Proceedings of The International Conference on Research in Science, Engineering and Technology
Data Visualization and Prediction Algorithms Applied to A Philippine Community Health Survey: Notes for Policy-Making
John Vianne Murcia
There is a growing body of knowledge that expresses health care decision as an economic decision, which can be estimated with existing demographic, household and social indicators. Health care decision was expressed in terms of three logical decisions: (1) visiting a government doctor, (2) visiting a private doctor, and (3) deciding to be confined/hospitalized. This paper intends to apply predictive analytics algorithms to visualize data patterns as well as establish the efficacy of count predictive algorithms (Poisson and negative binomial model under MASS and AER packages of R) in determining prediction model appropriateness for three hypothesized health care decision models. Data cleaning, integration and visualization algorithms were utilized to extract and visualize a geographically-representative data of Digos City, Philippines from the general dataset prior to the application of prediction algorithms, in order to have localized context of policy considerations.

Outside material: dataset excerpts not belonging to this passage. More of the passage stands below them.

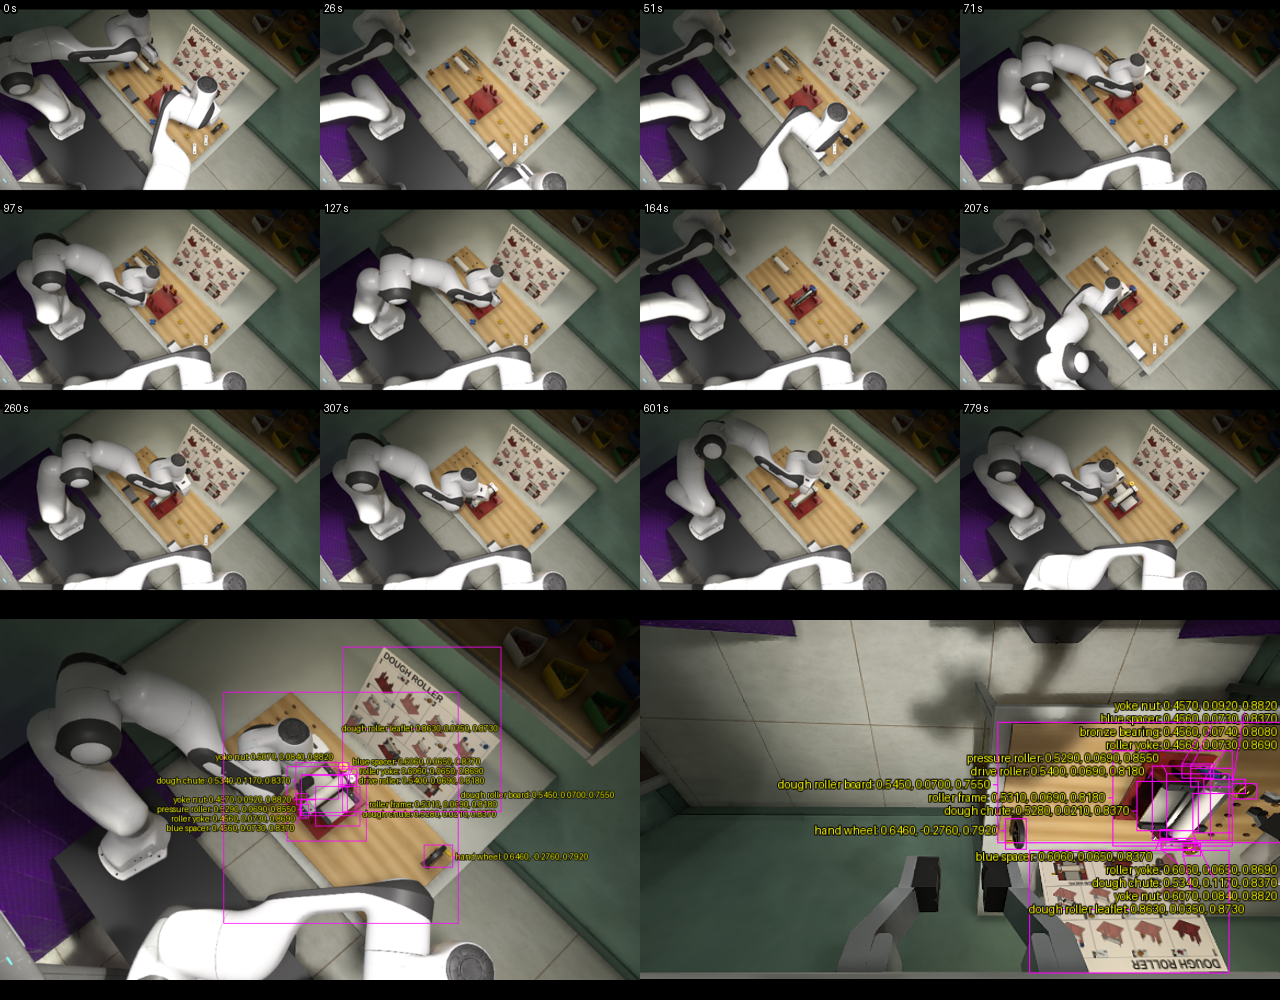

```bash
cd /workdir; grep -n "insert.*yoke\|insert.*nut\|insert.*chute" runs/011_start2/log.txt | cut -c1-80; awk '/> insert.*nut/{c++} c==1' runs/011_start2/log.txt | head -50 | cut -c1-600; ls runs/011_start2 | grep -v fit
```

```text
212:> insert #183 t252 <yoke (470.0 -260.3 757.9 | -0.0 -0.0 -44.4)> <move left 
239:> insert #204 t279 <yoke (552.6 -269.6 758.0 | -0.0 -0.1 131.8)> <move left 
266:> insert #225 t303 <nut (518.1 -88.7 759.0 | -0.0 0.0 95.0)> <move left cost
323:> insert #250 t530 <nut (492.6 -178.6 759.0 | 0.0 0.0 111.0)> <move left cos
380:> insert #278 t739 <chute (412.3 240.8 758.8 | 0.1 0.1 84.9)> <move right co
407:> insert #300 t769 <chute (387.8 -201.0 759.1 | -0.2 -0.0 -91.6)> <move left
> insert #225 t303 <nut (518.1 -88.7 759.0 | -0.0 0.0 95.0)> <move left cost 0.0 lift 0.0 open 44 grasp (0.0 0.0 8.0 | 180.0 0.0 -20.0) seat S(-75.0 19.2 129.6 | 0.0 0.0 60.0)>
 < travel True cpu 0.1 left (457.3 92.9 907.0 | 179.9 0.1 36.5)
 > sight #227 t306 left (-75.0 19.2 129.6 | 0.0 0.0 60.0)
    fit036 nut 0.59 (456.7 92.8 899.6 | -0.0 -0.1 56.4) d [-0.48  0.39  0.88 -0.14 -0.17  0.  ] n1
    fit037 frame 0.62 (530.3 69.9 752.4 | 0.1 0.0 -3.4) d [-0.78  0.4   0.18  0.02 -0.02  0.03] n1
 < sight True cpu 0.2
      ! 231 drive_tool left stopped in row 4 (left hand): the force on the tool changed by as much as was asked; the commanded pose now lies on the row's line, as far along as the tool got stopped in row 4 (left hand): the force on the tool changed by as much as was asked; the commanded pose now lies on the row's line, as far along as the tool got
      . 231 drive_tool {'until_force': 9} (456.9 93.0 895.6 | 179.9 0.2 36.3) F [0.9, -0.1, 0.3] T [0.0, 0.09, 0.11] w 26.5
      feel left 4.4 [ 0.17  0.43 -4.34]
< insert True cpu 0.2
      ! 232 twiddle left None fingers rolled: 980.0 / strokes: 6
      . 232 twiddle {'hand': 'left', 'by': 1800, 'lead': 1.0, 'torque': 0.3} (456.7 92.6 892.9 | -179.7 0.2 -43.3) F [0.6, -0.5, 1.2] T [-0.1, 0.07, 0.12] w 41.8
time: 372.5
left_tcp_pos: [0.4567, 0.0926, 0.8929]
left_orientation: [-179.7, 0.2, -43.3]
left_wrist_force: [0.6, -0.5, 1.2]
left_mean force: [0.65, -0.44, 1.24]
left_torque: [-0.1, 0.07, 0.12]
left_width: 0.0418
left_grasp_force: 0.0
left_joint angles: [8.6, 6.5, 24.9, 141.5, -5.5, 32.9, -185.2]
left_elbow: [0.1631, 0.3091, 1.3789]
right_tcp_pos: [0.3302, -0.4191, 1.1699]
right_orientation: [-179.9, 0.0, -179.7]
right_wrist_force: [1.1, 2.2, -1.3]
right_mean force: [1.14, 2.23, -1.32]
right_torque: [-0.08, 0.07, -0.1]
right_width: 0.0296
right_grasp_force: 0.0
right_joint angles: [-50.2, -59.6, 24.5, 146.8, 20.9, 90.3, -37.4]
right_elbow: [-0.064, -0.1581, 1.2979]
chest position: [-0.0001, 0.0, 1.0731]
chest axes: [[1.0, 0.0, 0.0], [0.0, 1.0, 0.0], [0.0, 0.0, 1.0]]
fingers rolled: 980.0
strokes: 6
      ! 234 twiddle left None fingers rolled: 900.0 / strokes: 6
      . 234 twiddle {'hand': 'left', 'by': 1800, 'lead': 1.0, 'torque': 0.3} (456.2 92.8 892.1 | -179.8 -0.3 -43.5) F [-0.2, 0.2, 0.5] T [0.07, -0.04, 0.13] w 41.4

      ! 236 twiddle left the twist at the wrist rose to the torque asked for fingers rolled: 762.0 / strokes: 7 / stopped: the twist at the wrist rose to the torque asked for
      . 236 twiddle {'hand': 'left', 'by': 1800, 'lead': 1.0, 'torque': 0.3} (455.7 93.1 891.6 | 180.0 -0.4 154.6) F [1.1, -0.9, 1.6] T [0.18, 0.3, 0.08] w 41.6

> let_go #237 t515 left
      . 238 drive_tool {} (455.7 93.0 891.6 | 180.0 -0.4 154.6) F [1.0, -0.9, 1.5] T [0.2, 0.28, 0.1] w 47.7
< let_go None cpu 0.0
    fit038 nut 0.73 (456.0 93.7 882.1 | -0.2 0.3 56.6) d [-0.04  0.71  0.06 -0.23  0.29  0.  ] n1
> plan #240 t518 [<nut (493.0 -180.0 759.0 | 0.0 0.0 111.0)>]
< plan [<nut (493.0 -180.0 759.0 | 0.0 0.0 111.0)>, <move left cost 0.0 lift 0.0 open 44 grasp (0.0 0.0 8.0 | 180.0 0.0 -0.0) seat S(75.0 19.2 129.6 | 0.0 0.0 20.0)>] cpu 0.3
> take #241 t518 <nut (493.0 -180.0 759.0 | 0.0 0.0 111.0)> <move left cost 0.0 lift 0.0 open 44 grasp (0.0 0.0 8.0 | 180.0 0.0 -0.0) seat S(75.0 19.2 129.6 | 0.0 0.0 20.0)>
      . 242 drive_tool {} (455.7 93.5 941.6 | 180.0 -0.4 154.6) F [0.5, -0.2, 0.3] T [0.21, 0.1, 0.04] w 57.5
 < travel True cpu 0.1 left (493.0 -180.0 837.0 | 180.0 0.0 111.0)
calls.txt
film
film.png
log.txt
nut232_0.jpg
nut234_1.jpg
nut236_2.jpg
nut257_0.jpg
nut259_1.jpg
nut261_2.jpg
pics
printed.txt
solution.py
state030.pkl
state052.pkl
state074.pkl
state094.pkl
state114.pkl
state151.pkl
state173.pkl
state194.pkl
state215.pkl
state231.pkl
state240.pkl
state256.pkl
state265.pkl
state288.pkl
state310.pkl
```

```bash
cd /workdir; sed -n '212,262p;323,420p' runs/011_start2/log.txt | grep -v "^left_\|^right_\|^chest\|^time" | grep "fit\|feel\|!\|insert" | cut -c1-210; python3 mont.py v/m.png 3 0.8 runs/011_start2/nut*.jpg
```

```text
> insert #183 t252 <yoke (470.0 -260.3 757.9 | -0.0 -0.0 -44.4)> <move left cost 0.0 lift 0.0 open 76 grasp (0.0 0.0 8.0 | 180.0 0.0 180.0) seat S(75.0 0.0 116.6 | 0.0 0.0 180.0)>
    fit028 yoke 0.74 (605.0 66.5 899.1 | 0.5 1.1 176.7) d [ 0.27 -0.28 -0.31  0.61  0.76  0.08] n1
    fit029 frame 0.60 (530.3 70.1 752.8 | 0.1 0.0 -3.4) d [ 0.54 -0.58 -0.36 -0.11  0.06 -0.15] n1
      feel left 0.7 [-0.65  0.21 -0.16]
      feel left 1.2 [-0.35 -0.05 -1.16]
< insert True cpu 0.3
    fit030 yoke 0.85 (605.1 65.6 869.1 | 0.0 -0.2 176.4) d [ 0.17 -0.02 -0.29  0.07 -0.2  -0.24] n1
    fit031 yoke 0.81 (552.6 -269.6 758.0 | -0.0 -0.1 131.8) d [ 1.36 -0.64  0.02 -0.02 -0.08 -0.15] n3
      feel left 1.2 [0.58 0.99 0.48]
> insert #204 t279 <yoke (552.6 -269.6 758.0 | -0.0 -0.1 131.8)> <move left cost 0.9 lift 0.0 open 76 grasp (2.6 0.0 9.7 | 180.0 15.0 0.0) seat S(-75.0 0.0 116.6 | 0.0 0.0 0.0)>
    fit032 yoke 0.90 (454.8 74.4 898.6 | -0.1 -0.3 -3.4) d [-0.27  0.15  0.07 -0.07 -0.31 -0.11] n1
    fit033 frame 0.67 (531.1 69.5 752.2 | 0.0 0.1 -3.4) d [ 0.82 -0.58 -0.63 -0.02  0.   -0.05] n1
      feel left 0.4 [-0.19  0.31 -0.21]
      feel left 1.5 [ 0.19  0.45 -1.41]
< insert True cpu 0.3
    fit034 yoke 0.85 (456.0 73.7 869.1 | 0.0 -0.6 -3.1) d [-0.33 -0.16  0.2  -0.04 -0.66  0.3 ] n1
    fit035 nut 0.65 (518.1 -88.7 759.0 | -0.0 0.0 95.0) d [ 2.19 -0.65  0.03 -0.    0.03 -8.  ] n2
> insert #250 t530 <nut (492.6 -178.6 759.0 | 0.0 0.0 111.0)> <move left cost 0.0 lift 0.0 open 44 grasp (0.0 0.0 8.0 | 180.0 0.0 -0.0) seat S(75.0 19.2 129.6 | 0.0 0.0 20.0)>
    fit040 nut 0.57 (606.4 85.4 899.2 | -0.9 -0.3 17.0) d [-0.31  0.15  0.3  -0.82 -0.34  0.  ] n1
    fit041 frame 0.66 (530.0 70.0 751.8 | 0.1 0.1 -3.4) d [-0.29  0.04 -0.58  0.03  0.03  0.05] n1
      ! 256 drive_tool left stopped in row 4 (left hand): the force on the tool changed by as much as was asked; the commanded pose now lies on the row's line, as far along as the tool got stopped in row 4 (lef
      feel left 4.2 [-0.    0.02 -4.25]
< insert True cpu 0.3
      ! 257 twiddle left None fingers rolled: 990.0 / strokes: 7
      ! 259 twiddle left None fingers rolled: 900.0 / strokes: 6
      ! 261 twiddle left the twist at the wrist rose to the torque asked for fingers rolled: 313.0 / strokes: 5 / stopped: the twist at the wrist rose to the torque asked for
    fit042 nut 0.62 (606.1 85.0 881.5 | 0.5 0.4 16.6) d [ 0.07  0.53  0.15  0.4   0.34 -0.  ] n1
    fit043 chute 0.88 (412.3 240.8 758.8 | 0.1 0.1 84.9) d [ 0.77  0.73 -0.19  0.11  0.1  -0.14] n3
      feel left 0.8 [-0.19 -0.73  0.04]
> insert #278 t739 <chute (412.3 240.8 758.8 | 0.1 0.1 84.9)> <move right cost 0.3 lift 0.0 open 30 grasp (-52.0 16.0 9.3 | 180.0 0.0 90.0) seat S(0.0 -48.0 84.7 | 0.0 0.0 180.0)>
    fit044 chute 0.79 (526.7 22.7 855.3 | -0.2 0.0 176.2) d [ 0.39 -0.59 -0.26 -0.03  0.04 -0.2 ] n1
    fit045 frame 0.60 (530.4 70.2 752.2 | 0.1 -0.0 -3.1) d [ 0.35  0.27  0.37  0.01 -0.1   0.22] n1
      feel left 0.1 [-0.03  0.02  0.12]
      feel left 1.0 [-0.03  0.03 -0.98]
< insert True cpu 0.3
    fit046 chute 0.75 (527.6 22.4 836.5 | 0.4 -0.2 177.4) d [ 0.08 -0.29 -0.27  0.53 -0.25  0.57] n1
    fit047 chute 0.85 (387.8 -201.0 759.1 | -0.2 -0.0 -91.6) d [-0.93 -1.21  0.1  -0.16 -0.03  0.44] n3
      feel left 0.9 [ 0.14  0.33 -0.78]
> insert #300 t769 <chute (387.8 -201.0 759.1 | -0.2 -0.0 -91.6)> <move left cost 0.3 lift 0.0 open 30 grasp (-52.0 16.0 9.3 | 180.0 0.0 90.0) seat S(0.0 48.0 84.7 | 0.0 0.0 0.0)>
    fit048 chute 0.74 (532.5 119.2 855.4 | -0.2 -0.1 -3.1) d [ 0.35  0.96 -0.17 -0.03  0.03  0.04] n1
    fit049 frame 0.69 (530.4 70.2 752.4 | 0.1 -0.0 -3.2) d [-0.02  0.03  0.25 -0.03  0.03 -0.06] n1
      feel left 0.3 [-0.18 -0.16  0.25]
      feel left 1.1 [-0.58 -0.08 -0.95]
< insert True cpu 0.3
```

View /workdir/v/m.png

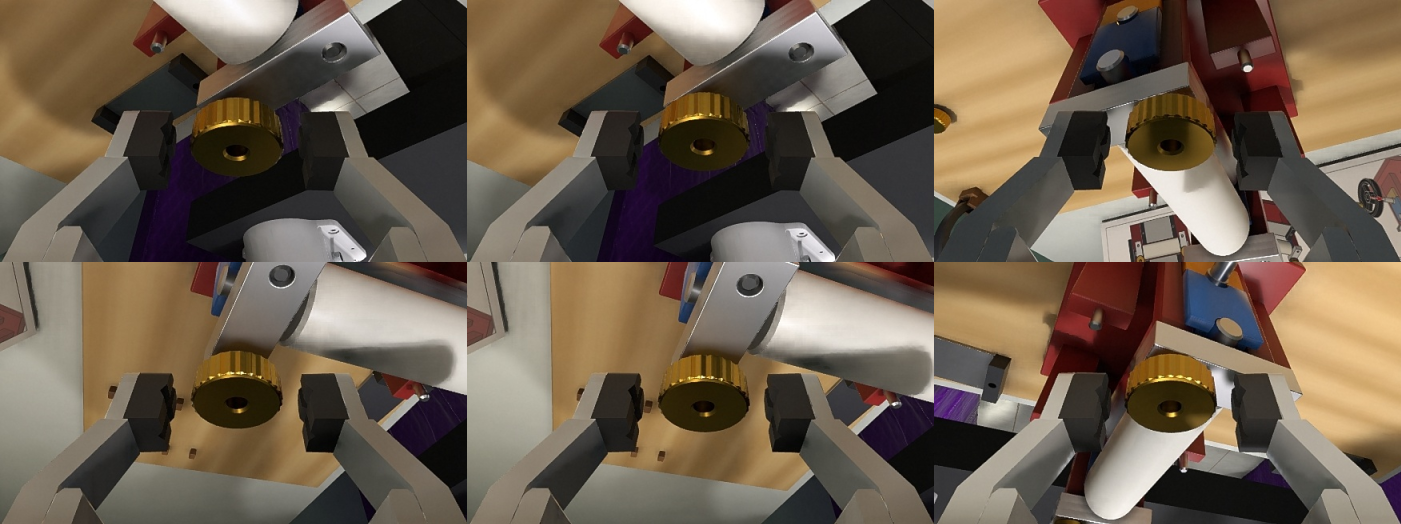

It is suggested the utilization of two known count model algorithms in comparing robustness of fit. Finally, the paper discusses policy implications based on the result and explores inputs for potential policy-making and suggestions for localized governance challenges and opportunities for policy improvement, while providing future researchers with opportunities for a broader research direction in the field.
Keywords: count model; data analytics; health economics; healthcare; Philippines.